Aos 13 anos, um adolescente nem sempre é disciplinado. Mas não foi bem o caso de Leonardo em relação à música. Ele treinava oito horas por dia, sem cobranças alheias. Sua empolgação era tanta que com apenas duas semanas de estudo já queria tocar violino em uma festa de aniversário.

Diante da vocação e com tanta paixão pela música, Leonardo só queria aprender mais. Estudou com professores da Unicamp (SP), conheceu músicos consagrados e só acrescentou conhecimento ao seu repertório. Mas, aos 19 anos, seu carinho e dedicação pela avó que lhe dera tanta força o fizeram voltar para ficar perto dela, que estava doente. O violinista, no entanto, não desistiu. Terminou seus estudos na Faculdade de Música do Espírito Santo, onde começou a firmar sua carreira.

Adquiriu então um gosto por ensinar e virou professor de violino. Mas, sua vocação não se limitou a isso. Com vontade de levar música de qualidade aos jovens, resolveu montar uma orquestra com seus 15 alunos e convidou mais estudantes que tocavam viola e contrabaixo. Desse experimento, nasceu a Orquestra Jovem da Fames.

Reencontro com o Sesi

Com músicos talentosos e dedicados, ele levou a orquestra para um Festival de Música em Domingos Martins, há cerca de cinco anos. Mal sabia que uma oportunidade de amadurecimento e reconhecimento em sua carreira estava por vir.

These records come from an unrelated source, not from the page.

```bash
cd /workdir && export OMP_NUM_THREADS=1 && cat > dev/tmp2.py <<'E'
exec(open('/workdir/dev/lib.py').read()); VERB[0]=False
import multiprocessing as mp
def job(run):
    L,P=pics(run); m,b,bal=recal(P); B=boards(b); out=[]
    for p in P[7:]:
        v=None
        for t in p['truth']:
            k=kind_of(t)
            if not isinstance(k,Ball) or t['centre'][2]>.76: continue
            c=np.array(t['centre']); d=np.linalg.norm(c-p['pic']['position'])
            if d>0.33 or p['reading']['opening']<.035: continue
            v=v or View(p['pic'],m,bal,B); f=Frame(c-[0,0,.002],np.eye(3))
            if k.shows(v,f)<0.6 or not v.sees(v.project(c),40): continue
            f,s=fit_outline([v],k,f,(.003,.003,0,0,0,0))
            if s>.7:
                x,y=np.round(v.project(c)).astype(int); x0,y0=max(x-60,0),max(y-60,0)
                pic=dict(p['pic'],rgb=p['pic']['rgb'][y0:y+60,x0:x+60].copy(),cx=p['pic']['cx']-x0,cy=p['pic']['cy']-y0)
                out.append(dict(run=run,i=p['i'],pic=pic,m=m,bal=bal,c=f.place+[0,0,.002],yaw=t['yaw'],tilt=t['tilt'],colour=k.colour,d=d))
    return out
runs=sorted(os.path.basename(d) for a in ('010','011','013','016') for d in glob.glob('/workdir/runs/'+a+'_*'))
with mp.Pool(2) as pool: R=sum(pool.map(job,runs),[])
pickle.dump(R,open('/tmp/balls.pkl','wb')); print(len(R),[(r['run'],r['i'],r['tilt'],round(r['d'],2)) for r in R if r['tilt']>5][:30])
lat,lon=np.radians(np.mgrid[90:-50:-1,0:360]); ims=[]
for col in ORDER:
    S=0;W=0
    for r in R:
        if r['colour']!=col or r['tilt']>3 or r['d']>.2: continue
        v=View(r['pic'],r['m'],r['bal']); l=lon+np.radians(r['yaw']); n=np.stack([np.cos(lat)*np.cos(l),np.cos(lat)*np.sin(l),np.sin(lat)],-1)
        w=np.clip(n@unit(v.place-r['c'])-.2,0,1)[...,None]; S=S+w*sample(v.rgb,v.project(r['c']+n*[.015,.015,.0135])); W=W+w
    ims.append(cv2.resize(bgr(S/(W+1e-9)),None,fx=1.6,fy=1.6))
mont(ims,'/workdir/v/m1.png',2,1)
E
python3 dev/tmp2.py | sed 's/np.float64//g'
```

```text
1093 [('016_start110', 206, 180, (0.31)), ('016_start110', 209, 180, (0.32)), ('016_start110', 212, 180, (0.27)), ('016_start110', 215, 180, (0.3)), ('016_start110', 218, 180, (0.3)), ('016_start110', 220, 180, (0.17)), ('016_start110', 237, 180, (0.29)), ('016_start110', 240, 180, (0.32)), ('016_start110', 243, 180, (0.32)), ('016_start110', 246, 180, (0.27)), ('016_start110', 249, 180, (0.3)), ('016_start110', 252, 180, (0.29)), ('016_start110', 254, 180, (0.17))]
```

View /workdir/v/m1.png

Após uma  apresentação das “Quatro Estações” de Vivaldi, um dos seus compositores prediletos, Leonardo foi convidado pela Federação das Indústrias do Espírito Santo (Findes) para fazer um trabalho semelhante no Sesi.

Era o reencontro entre ele e o seu passado. Depois de anos, não era mais suficiente ser apenas um bom aluno, mas sim se tornar um mestre que além de proporcionar conhecimento a outros estudantes, pudesse também levar música boa a todos.

Ele conta que não tinha pensado em virar maestro. “Eu não tinha pretensão de ser regente, mas em 2008, o Sesi pediu para eu fazer um curso de regência. Fui para Olinda e participei como ouvinte. No último dia, mostrei meu trabalho. O resultado: fui para a Itália e regi orquestras na América Latina. Toquei com um grande mestre, Isaac Karabtchevsky, maestro brasileiro, reconhecido principalmente no exterior. Isso foi um divisor de águas para mim”, destaca.

Hoje, como maestro titular da Orquestra Camerata Sesi e maestro adjunto da Orquestra Filarmônica do Espírito Santo (Ofes), Leonardo David fala sobre a responsabilidade que tem.

“O regente é o advogado. Tanto para os músicos, quanto para o público. Trabalhamos com entretenimento dos outros. O resultado final é a apreciação do público. O nosso objetivo é emocionar vocês, tocar a aura.”

Com essa finalidade, ele leva, por meio da Camerata Sesi, música de qualidade para a indústria, comunidade, escolas e presídios. A responsabilidade social e cultural faz parte das funções da orquestra. “Aqui, temos cursos de música para quem quiser. Tem aulas de viola, violino, contrabaixo e piano. É só se inscrever nas oficinas.”

Sobre o reconhecimento e apreço do público em relação à música de concerto no Estado, Leonardo conta como atrai a plateia, além da qualidade musical.

 “O nosso papel é aproximar as tribos. Nos concertos, tenho uma didática. Falo sobre a história e o contexto das obras. Assim, as pessoas passam a conhecer esse universo com outra percepção e começam a gostar. Hoje, o Brasil vive um reavivamento cultural. As pessoas precisam de algo a mais. A música faz isso.”